The editorial in the Minneapolis Star Tribune says it far more eloquently than I could:
Editorial: Alberto Gonzales has blood on his hands
January 6, 2005 ED0106A
When the White House announced in November that Attorney General John Ashcroft would depart and be replaced by presidential counsel Alberto Gonzales, it was a good news-bad news sort of day: good news that Ashcroft, enemy of the Bill of Rights in this war-on-terror era, would be departing; bad news that he would be replaced by Gonzales, enemy of the rights of prisoners of war and architect of policies that led to the abuses at Guantanamo Bay and Iraq's Abu Ghraib prison.
Since November, the bad news has gotten large amounts worse as horrific abuses of prisoners have been documented, especially by the American Civil Liberties Union and documents it forced into the public domain.
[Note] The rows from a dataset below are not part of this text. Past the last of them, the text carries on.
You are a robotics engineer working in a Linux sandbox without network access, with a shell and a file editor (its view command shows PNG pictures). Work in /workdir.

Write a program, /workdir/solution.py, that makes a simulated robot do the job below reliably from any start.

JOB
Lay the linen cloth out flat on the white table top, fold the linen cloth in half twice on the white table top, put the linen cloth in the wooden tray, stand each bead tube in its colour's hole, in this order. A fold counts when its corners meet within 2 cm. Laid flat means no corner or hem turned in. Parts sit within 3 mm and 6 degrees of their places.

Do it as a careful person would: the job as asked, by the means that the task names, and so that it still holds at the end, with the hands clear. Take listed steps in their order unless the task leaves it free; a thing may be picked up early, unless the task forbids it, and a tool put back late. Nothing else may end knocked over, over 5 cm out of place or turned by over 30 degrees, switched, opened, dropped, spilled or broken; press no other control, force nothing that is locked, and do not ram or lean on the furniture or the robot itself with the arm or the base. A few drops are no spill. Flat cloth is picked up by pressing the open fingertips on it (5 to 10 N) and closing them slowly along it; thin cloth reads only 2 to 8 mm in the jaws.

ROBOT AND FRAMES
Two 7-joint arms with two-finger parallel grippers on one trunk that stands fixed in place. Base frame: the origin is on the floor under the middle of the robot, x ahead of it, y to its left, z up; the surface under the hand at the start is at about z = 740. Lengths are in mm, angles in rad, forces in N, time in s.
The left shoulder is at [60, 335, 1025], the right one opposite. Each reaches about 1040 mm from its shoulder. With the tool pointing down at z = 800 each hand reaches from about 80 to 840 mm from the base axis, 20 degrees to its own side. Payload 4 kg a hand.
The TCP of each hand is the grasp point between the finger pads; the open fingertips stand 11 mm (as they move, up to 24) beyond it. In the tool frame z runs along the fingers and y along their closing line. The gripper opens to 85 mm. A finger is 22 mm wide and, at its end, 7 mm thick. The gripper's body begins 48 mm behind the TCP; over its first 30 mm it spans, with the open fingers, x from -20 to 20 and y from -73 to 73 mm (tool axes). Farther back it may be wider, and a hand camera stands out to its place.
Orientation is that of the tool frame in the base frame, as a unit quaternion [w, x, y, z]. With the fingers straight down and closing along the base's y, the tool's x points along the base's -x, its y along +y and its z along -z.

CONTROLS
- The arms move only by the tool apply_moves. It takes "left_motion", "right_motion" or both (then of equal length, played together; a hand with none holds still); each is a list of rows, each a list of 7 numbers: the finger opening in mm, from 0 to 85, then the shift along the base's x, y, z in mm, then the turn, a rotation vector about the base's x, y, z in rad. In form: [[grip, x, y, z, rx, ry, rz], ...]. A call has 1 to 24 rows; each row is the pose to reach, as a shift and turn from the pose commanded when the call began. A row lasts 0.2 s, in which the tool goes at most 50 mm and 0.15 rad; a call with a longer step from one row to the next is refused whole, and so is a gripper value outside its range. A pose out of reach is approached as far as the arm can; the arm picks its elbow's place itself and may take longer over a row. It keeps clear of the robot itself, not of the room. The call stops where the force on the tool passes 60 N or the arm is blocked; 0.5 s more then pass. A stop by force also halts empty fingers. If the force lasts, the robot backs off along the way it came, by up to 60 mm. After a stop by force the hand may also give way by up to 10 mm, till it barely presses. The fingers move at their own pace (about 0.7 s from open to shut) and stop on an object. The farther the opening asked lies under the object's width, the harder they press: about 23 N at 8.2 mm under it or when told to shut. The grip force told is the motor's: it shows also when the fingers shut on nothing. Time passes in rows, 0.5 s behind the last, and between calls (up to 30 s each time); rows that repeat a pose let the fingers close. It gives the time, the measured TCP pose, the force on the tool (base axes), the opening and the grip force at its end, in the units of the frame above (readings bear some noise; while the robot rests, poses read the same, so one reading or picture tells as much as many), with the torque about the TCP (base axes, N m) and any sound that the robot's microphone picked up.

Which leaves us to ask: Why in the world should the United States be saddled with an attorney general who, from the White House, framed cockamamie legal policies that sought to make it permissible for American forces to commit war crimes?
Indeed, when Gonzales comes before the Senate Judiciary Committee today, the committee must challenge him to explain fully both his role in authorizing torture and his rationale for doing so. If the answers aren't satisfactory, and it is impossible to imagine how they could be, then the full Senate should reject his nomination and tell President Bush to pick someone else.
At the height of the Abu Ghraib scandal, someone leaked to Newsweek a memorandum Gonzales authored in January 2002 which argued that the war on terror had "rendered obsolete" the Geneva Conventions prohibiting torture and abuse of prisoners of war. The conventions, he said, did not apply to enemy combatants captured in Afghanistan. Gonzales also was a principal architect of Bush's order authorizing the secret trial of combatants from Afghanistan by military tribunal.
Only within the last few days has it become known just how key a role Gonzales played in the formation of a notorious Department of Justice memo issued in August 2002. That memo defined torture quite narrowly -- it said that only physical pain "of an intensity akin to that which accompanies serious physical injury such as death or organ failure" amounted to torture. It also said the president had inherent authority to authorize use of extreme means of interrogation on detainees suspected of terrorist activities.
Gonzales asked for the memo and discussed draft language with its author. Small wonder that, according to a "senior administration official" interviewed by the New York Times, the memo hewed closely to views already held by senior White House officials.
That memo, by the way, was rescinded by the Justice Department last week (a bit of tidying before Gonzales' confirmation hearing) and replaced with a new one that explicitly rejects the reasoning put forward in the first.
Gonzales has a great deal to answer for. He contributed substantially to prisoner abuses that brought the United States into worldwide disrepute and sullied its record for valuing human rights. If the Judiciary Committee should find his answers evasive or uncompelling, he doesn't deserve to be attorney general of this nation.